EGMR: CICAD v. Switzerland (no. 17676/09)

The applicant association, CICAD (Inter-community Coordination against Anti-Semitism and Defamation), was established under Swiss law and is registered in Geneva (Switzerland). The case concerned a judgment against the CICAD association in civil proceedings for describing statements by a university professor as anti-Semitic on its website.

In 2005 a book entitled Israël et l’autre (“Israel and the Other”) was published with the support of the University of Geneva, edited by W.O., a professor of political science who was himself of Jewish descent through his mother. The book contained a series of contributions from academics and intellectuals on the role of Judaism in the policy pursued by the State of Israel and the consequences thereof. Professor W.O. supervised the publication and wrote the foreword.
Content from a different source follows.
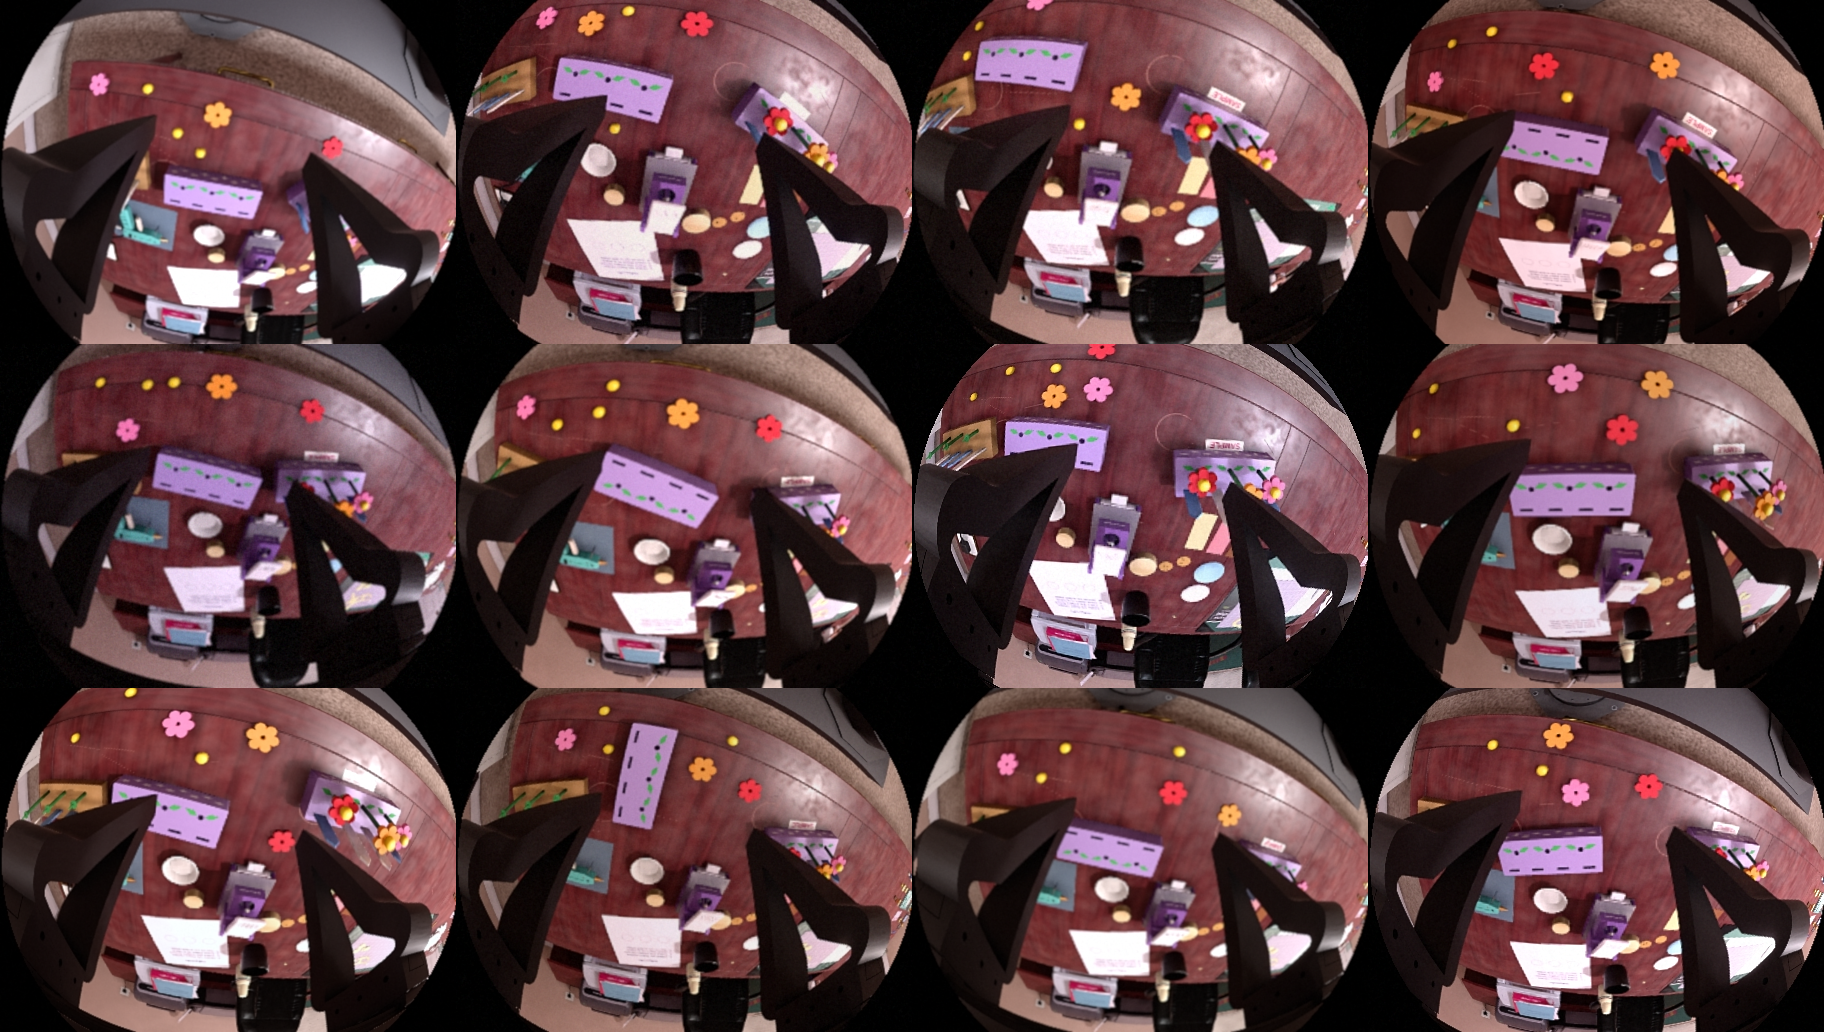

On 28 November 2005, following the publication of the book, CICAD published an article in Newsletter no. 115 on its website, in which the author (M.S.) criticised the book and alleged that W.O. had made anti-Semitic statements in the foreword. Professor W.O. responded to the allegations in the association’s Newsletter of 18 January 2006. On 11 March 2006 an article by M.S. that was very similar to his previous article was published in Cahiers Bernard Lazare, concerning the book Israël et l’autre and the professor’s statements.

On 11 July 2006 Professor W.O. brought a civil claim against CICAD and M.S., alleging unlawful interference with his personality rights. On 31 May 2007 the Canton of Geneva Court of First Instance allowed his claim, finding that the comments by the author of the article were unlawful. It ordered the removal of the offending article from the association’s website and the publication of the findings reached in its judgment in the association’s Newsletter and the Revue juive. CICAD and M.S. appealed to the Canton of Geneva Court of Justice, which upheld the first-instance judgment on 21 December 2007, specifying that only the most significant findings made in its judgment were to be published. It held, among other things, that an attack on a person’s honour for the purposes of the Civil Code was to be construed more broadly than in a criminal context, extending to professional, economic and social standing, and that on account of Professor W.O.’s occupation, the allegation levelled at him by the association was likely to lower him significantly in public esteem. An appeal by CICAD and M.S. to the Federal Court was dismissed on 28 July 2008.

Relying on Article 10 (freedom of expression) of the Convention, CICAD complained about the civil judgment against it for describing the statements of a university professor as anti-Semitic.